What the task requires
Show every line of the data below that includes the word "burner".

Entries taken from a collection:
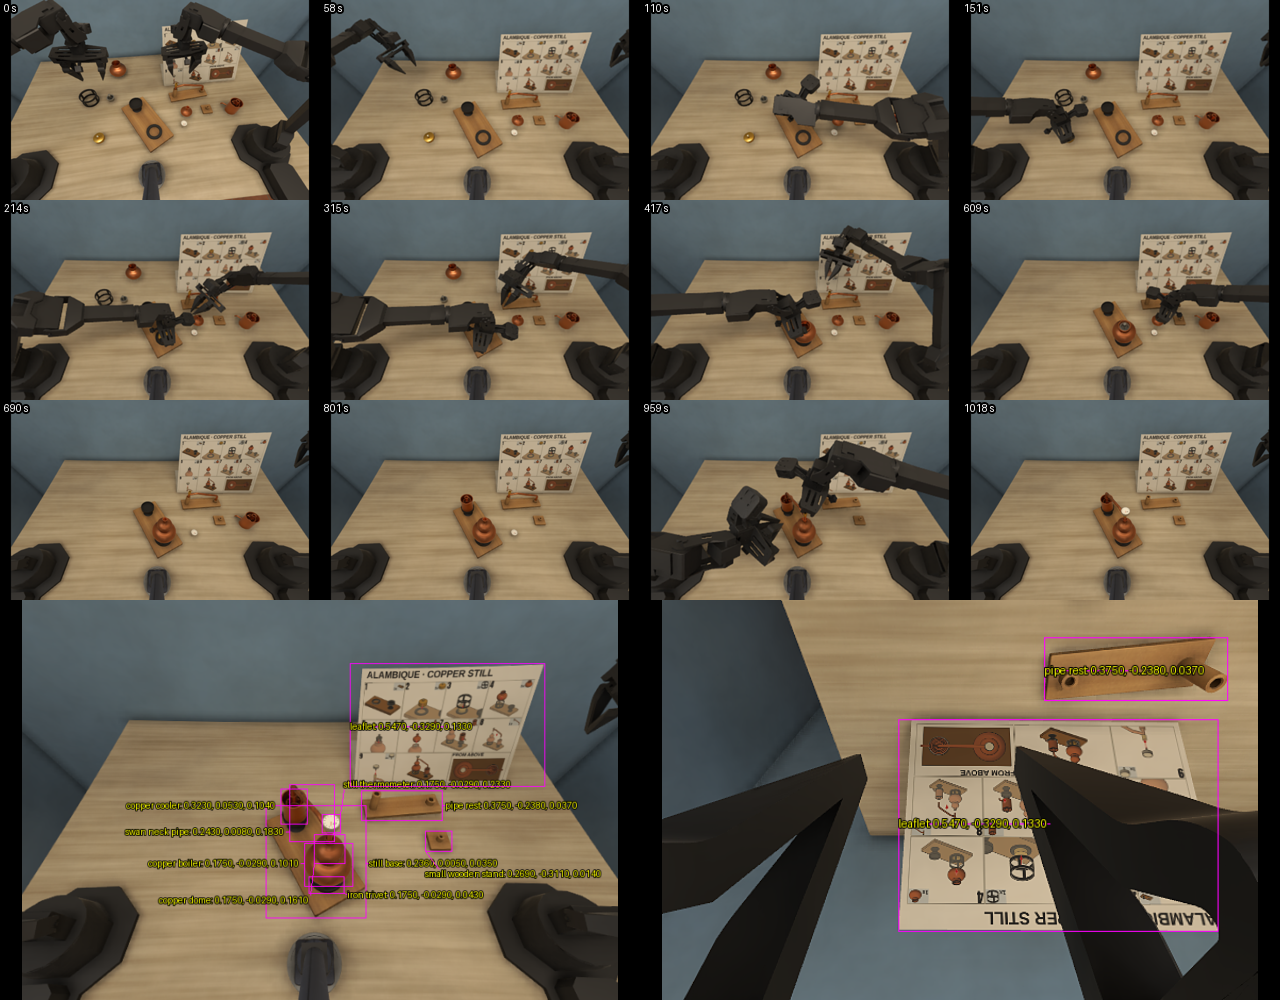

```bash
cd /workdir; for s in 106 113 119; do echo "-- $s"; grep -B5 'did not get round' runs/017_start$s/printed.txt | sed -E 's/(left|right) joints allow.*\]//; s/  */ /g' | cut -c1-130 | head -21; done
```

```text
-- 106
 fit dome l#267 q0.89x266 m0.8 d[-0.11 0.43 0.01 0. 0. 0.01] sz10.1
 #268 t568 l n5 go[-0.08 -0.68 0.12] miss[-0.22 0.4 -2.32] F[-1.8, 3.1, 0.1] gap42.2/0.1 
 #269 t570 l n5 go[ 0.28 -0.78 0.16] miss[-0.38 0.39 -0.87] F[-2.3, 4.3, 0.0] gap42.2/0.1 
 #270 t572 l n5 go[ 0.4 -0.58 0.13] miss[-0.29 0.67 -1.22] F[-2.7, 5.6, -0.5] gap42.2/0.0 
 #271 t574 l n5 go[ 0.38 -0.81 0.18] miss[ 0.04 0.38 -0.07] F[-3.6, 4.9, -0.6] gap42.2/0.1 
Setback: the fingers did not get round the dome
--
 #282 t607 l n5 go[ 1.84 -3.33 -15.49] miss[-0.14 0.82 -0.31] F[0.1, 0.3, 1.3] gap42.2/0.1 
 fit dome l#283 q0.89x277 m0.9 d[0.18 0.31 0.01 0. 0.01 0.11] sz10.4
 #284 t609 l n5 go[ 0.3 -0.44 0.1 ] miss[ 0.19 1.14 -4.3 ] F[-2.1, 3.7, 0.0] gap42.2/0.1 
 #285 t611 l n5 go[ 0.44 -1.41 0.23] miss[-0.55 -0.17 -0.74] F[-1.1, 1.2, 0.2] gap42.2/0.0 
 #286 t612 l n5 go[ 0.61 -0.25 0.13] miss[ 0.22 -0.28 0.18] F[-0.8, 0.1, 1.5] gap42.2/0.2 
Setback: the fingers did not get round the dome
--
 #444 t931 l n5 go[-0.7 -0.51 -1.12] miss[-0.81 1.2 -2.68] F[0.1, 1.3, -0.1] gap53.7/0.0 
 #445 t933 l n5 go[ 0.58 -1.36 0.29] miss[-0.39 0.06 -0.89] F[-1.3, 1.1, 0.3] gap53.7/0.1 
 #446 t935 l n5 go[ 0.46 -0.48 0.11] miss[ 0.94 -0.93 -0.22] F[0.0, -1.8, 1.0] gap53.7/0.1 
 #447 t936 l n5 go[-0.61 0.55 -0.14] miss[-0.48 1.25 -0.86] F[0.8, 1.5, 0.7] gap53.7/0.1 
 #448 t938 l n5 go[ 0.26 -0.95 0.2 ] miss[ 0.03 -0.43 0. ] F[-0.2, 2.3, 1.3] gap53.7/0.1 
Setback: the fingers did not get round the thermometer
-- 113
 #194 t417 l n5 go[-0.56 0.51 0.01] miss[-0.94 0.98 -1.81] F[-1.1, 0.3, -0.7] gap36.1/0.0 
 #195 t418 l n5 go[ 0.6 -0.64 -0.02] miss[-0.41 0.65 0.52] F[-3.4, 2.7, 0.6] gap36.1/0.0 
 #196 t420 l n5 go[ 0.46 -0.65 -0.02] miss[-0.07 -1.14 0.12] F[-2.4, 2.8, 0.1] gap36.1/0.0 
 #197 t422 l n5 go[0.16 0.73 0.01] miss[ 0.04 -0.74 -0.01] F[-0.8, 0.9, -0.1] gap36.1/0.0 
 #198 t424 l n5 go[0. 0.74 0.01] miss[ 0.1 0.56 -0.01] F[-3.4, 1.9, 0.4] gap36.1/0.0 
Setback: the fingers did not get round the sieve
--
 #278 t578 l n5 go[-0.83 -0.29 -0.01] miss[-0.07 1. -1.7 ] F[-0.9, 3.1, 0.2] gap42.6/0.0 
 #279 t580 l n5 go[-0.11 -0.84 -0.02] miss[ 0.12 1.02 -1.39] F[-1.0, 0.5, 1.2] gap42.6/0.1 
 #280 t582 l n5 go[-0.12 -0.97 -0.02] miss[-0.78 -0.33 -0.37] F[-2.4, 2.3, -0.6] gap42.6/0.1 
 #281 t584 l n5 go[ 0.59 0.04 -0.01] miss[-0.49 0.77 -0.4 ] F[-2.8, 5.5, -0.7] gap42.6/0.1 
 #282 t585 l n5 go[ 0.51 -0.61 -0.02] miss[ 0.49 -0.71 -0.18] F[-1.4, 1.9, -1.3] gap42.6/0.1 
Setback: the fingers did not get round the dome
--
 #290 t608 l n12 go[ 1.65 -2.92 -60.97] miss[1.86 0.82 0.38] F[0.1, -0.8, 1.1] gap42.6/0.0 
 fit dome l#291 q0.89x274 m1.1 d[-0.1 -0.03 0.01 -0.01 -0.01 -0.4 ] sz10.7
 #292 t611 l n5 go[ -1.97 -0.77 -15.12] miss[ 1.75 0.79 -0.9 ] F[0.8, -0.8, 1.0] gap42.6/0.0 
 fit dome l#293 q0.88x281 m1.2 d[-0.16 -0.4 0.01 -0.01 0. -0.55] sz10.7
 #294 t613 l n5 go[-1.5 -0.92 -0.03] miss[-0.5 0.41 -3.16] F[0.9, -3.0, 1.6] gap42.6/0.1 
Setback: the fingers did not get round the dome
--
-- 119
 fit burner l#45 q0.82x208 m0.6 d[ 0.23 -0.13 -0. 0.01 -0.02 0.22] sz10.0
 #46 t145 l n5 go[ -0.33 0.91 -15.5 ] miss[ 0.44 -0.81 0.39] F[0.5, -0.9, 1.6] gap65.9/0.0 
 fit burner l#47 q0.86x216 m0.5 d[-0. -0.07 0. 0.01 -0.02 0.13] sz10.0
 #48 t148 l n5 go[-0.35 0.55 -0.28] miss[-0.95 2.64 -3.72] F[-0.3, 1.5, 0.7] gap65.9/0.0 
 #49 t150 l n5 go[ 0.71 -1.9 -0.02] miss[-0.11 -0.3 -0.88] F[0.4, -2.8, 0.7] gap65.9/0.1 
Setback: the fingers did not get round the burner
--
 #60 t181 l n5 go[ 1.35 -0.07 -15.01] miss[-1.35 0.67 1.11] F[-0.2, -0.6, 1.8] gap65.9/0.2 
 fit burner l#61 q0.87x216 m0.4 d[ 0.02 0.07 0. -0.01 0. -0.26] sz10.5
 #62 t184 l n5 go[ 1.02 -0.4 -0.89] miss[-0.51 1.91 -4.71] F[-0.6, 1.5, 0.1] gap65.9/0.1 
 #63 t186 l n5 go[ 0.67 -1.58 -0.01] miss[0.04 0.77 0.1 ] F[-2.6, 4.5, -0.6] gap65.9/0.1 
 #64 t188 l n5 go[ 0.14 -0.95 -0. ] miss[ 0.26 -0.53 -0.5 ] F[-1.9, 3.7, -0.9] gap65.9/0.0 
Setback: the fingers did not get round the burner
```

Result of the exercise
 fit burner l#45 q0.82x208 m0.6 d[ 0.23 -0.13 -0. 0.01 -0.02 0.22] sz10.0
 fit burner l#47 q0.86x216 m0.5 d[-0. -0.07 0. 0.01 -0.02 0.13] sz10.0
Setback: the fingers did not get round the burner
 fit burner l#61 q0.87x216 m0.4 d[ 0.02 0.07 0. -0.01 0. -0.26] sz10.5
Setback: the fingers did not get round the burner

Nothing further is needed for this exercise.